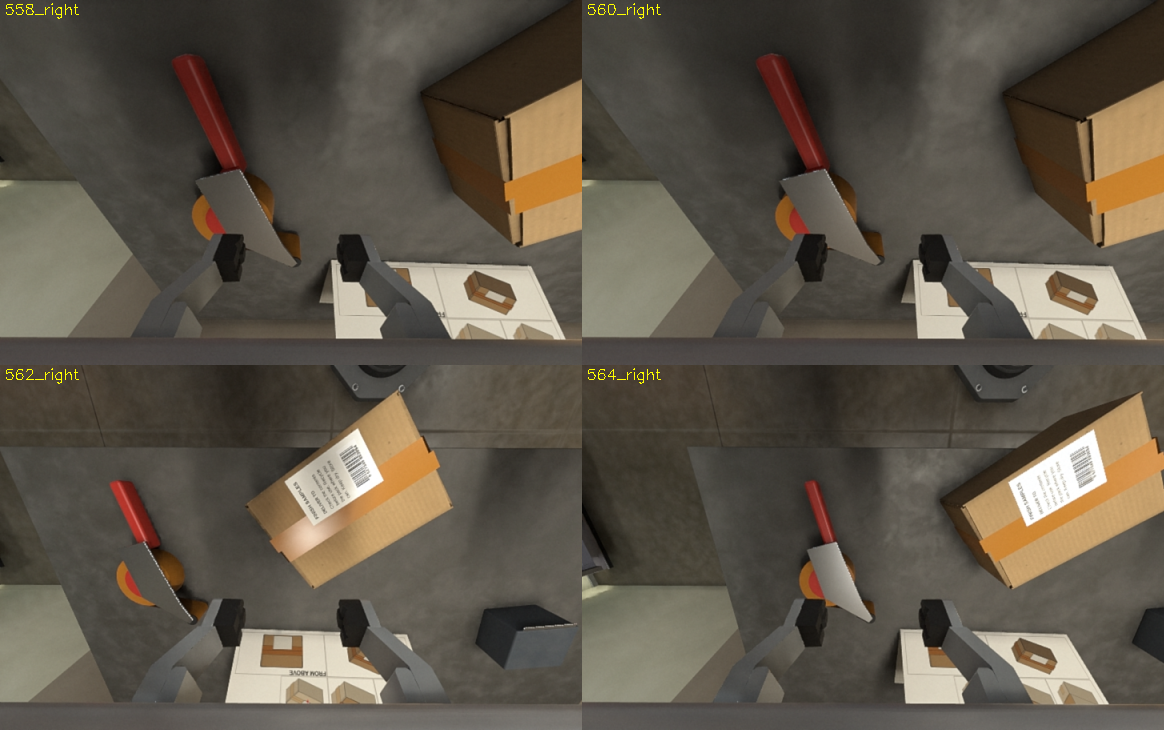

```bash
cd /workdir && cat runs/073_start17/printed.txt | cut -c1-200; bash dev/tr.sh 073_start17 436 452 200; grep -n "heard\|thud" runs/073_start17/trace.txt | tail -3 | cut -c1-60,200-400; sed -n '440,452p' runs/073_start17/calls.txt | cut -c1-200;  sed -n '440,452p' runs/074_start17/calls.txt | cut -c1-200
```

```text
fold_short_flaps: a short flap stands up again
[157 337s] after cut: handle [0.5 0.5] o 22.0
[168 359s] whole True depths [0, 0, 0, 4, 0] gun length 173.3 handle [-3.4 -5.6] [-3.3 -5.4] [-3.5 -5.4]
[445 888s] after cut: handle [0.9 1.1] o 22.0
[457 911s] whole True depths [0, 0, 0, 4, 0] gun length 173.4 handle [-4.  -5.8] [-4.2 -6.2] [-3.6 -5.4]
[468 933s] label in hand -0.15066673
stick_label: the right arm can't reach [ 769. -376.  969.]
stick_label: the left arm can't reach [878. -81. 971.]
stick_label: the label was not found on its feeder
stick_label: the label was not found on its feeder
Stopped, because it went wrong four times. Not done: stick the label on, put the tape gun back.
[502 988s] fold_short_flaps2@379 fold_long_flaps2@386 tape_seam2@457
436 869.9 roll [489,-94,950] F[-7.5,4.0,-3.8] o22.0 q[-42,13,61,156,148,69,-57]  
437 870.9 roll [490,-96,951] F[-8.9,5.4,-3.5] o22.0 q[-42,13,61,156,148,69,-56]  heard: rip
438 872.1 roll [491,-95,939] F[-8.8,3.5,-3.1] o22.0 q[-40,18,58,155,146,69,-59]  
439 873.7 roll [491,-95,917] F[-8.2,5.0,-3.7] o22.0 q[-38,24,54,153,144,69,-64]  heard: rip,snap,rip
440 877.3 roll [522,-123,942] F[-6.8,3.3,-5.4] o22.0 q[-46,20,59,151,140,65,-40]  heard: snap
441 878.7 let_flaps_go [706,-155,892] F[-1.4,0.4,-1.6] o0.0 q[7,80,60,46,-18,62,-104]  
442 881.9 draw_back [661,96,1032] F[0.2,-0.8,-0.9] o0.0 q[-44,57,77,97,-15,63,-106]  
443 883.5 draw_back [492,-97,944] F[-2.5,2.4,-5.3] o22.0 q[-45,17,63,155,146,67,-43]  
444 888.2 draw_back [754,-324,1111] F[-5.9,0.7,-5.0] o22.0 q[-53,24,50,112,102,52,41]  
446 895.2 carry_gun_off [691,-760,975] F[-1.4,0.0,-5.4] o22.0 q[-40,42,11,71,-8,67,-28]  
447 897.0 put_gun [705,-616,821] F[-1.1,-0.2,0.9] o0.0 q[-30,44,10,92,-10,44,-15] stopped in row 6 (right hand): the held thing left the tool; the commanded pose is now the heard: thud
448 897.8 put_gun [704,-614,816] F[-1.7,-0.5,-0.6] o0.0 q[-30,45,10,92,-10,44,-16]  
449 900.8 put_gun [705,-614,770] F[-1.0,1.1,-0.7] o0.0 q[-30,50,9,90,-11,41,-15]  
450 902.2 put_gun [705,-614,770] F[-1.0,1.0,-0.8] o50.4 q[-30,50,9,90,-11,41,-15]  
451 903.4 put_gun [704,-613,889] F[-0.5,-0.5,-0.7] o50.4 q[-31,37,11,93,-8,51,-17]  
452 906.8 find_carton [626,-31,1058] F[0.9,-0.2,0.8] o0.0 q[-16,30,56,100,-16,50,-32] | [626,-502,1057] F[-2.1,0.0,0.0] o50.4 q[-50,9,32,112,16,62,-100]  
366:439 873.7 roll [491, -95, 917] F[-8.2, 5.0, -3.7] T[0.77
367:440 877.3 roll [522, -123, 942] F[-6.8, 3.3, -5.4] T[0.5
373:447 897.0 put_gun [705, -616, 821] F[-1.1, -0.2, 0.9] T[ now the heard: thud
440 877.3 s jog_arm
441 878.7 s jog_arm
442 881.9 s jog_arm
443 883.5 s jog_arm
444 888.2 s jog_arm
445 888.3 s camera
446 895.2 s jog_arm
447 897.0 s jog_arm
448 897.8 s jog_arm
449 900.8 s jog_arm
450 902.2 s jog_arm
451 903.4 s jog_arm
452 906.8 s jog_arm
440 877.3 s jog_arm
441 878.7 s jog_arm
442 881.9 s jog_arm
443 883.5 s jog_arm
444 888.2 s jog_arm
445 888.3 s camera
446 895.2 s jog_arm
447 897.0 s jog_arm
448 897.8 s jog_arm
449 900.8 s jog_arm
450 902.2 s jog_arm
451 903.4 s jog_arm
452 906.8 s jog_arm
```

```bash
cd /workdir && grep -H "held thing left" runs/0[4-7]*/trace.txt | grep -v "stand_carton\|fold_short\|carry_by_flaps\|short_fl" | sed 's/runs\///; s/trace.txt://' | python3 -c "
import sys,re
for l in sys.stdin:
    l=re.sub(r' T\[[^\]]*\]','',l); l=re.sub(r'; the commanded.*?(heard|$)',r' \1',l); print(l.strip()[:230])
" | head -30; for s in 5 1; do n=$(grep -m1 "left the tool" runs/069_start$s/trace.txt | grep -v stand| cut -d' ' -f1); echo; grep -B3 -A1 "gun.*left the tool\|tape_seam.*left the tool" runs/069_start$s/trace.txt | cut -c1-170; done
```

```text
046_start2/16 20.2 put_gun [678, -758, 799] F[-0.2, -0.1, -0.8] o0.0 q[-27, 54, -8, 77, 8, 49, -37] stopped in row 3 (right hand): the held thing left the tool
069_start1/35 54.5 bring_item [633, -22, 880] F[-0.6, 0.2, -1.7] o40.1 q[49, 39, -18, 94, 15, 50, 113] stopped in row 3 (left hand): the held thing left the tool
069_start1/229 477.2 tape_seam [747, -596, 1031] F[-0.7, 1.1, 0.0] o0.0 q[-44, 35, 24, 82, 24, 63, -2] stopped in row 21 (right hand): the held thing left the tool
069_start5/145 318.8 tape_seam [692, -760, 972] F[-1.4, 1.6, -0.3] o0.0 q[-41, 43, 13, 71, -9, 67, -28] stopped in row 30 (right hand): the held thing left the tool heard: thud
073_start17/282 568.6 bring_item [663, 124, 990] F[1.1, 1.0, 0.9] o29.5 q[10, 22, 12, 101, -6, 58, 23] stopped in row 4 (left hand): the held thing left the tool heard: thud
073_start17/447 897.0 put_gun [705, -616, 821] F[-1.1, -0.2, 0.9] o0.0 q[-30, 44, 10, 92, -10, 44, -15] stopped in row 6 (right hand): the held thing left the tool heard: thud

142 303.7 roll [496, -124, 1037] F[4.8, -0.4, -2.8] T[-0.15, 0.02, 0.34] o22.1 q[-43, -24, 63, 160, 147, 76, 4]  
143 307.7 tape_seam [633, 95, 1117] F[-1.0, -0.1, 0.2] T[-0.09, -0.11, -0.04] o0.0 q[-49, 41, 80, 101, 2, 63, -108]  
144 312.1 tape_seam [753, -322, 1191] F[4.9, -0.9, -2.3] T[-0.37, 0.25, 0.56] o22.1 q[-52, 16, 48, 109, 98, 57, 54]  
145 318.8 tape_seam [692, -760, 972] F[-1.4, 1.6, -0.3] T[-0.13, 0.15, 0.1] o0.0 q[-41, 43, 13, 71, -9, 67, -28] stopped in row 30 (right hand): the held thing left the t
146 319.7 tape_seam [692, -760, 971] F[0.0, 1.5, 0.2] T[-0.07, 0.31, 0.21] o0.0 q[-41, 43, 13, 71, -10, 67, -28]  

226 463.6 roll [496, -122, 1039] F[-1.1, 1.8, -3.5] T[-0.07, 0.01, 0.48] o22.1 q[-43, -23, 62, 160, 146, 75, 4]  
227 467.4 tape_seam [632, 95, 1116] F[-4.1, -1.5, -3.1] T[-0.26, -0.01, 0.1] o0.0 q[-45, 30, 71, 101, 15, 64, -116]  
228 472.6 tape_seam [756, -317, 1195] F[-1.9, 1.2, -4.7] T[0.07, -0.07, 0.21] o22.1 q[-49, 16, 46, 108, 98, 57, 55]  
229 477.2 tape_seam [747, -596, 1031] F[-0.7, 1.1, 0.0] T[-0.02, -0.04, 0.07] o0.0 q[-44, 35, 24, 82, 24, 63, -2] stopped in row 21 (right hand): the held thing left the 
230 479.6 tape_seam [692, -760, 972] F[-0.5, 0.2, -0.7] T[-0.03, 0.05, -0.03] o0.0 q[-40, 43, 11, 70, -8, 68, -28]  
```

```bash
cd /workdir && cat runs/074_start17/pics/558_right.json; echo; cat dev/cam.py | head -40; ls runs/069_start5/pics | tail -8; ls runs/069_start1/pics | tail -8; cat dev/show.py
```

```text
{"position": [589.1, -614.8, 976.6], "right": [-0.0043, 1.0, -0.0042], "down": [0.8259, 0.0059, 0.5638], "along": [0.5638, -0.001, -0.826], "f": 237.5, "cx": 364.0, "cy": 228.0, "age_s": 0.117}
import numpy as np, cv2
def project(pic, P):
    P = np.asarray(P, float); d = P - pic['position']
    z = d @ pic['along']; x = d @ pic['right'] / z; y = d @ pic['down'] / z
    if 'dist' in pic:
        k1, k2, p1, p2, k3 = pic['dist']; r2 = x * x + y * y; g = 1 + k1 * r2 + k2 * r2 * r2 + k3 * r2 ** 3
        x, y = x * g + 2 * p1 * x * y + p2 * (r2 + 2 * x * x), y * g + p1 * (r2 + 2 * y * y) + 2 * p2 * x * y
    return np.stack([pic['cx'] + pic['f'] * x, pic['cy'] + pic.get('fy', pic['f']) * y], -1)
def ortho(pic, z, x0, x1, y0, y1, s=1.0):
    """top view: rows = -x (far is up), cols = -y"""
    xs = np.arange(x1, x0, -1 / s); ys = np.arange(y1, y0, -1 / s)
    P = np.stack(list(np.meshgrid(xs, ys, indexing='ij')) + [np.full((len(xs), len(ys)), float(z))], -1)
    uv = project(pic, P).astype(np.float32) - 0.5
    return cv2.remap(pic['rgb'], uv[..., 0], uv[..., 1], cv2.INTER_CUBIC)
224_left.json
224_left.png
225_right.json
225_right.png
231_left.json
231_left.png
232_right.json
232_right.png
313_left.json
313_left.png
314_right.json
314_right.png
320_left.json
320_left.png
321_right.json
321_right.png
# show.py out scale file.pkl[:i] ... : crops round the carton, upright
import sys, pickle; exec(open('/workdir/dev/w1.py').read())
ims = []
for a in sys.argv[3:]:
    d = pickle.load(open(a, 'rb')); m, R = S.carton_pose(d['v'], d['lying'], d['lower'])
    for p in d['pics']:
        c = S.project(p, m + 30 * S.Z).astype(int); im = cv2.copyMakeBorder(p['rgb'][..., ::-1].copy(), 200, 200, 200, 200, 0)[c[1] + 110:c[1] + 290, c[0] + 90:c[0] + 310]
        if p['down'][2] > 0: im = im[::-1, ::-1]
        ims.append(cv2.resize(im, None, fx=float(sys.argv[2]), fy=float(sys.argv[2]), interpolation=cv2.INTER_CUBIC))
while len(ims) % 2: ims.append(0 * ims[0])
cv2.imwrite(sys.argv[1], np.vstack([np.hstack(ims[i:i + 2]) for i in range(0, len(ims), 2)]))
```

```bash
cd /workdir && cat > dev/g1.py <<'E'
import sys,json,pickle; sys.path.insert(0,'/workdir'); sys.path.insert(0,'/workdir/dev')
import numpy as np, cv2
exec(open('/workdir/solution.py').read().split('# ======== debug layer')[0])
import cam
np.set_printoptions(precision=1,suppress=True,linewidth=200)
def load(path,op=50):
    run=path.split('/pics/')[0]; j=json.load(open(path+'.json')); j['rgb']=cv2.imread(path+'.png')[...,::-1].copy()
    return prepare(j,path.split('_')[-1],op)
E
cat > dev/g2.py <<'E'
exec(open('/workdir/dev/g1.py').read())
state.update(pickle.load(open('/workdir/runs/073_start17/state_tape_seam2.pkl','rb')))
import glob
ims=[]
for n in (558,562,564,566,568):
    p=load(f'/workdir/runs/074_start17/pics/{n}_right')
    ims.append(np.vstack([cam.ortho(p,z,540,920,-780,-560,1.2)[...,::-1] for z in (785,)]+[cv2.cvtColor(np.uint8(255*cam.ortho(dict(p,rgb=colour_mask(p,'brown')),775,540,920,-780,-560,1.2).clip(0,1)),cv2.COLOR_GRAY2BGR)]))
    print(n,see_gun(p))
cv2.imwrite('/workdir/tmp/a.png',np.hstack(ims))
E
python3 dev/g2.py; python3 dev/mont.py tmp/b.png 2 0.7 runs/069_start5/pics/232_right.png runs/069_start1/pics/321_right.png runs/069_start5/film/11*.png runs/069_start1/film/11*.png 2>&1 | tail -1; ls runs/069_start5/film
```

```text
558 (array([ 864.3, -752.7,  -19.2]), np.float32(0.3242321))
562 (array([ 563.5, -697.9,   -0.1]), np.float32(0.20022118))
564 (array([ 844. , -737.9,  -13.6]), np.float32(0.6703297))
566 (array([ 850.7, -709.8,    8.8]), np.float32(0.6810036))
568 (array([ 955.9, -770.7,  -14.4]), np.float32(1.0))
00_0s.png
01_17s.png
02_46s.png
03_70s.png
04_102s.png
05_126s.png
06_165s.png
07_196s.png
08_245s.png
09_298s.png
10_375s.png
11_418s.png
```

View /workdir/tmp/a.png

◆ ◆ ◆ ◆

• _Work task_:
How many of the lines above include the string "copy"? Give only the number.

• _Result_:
2